The most notable example is Windsurf. The promising AI company was set to be acquired by OpenAI, but then Google swooped in and paid $2.4 billion for a few senior executives and a technology license. But this wasn’t the first instance of this new tech-deal structure. We have now seen it executed at least five other times in the last two years, and the whisper in the industry is that other companies have been approached about similar tie-ups.  

table highlighting Creative Deal structures in AI M&A

The details of these deal dynamics, and their impact on company employees and investors, have been hotly debated in the press and on social media. But it’s worth exploring why this new wave of AI M&A is happening—and how conditions need to evolve for tech M&A to get back to normal. Put another way: When will big tech acquirers start buying AI companies not just for their teams, but for their durable business moats? 

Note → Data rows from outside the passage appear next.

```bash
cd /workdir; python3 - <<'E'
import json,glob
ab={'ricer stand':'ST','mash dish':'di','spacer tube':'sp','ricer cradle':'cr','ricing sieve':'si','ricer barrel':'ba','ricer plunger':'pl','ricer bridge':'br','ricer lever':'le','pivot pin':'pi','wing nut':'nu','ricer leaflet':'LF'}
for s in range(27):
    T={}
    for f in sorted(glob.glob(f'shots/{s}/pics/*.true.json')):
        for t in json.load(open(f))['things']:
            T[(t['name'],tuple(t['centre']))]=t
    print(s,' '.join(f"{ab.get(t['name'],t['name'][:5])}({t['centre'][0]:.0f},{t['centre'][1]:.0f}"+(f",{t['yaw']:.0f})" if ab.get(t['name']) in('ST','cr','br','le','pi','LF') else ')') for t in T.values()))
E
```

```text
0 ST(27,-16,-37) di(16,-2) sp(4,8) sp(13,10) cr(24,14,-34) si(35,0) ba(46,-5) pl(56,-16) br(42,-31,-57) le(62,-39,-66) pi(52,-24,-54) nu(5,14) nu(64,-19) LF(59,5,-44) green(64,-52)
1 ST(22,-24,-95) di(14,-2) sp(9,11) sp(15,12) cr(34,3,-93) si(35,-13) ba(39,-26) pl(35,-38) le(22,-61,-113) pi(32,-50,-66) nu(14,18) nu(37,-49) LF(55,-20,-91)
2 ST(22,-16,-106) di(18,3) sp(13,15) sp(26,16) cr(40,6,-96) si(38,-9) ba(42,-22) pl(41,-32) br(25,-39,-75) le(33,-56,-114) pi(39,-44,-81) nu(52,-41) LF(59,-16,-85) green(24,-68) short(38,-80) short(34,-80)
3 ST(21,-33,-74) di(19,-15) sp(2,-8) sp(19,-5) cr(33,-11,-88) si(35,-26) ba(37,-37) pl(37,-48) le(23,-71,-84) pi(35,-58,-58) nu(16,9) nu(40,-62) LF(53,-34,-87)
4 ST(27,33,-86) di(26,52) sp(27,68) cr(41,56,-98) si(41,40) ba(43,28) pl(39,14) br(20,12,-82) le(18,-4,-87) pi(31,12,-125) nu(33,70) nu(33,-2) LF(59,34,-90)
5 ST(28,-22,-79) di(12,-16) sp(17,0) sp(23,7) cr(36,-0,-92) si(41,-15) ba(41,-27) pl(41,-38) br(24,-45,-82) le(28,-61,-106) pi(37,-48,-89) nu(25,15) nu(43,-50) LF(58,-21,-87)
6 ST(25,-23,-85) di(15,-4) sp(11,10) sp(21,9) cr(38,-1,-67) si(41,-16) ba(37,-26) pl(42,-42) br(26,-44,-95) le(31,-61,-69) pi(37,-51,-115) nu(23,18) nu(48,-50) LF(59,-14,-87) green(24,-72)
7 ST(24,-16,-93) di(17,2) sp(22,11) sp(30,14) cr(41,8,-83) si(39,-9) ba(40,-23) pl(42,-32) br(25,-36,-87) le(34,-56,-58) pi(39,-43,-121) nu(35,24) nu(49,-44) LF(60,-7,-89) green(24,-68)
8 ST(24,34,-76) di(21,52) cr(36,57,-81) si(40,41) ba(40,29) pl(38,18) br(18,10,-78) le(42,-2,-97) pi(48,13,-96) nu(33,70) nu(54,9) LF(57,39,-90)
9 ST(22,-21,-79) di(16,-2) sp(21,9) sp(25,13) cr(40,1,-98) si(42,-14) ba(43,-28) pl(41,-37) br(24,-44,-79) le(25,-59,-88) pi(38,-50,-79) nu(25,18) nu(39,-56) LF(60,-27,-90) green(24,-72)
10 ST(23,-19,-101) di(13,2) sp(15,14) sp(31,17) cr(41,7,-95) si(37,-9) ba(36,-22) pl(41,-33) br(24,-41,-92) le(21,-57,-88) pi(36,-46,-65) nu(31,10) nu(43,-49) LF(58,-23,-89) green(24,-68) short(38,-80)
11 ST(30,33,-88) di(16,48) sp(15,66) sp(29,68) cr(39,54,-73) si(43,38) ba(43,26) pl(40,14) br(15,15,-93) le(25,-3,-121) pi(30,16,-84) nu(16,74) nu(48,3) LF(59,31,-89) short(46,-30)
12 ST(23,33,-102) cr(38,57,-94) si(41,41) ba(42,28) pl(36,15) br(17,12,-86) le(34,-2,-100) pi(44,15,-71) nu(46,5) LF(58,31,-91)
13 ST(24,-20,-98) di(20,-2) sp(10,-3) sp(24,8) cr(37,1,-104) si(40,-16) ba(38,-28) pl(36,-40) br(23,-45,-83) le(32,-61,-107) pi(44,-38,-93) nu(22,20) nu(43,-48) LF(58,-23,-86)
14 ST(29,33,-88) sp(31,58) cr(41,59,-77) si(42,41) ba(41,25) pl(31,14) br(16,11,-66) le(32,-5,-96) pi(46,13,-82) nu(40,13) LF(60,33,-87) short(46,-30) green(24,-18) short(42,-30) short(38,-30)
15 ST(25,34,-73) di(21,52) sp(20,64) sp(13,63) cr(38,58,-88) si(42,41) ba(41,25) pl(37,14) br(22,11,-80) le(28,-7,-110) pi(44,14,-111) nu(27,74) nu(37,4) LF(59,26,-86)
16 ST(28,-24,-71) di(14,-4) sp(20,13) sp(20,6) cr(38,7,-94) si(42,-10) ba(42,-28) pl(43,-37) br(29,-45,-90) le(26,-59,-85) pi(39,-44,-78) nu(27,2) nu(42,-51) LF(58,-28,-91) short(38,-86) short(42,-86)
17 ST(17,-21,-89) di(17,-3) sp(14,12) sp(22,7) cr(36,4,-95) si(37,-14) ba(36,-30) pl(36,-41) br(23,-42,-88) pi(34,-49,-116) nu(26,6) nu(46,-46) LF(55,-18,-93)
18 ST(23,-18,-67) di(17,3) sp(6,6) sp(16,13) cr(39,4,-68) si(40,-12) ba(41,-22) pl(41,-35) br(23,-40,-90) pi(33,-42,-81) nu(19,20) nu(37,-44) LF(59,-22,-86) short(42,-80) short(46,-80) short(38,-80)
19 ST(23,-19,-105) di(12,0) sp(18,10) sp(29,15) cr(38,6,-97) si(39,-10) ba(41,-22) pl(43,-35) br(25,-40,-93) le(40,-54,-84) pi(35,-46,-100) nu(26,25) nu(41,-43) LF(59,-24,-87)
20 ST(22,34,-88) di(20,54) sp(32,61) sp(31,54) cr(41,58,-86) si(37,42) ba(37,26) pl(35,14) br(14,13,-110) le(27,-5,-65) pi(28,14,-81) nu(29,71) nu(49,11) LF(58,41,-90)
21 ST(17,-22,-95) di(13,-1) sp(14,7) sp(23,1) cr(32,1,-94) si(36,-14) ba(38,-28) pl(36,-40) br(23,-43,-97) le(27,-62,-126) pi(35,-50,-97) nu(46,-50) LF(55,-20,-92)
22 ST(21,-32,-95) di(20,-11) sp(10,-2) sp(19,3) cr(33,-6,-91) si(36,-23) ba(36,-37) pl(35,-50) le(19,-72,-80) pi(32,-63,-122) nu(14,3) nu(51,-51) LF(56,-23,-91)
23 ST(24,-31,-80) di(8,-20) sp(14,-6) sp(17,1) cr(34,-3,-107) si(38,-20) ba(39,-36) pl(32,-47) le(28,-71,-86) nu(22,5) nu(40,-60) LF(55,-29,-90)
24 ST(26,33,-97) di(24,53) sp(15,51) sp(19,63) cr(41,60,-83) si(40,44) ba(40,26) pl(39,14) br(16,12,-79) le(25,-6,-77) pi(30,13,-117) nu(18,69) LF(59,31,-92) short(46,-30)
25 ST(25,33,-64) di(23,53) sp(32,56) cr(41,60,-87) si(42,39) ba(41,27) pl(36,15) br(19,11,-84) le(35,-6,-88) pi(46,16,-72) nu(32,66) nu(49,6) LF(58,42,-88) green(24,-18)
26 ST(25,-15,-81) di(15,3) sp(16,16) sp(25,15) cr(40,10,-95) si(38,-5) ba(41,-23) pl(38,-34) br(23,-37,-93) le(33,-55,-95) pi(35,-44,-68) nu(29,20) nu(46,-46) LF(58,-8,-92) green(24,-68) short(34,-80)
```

To be sure, traditional M&A is still happening: Google is in the process of closing its $32 billion acquisition of Wiz, for example. But it’s instructive to compare that deal to the Windsurf transaction. The latter company was a legitimate contender in the AI coding space, a category proving to have one of the strongest signs of product-market fit. The company was growing quickly, hiring aggressively, and had real enterprise customers.  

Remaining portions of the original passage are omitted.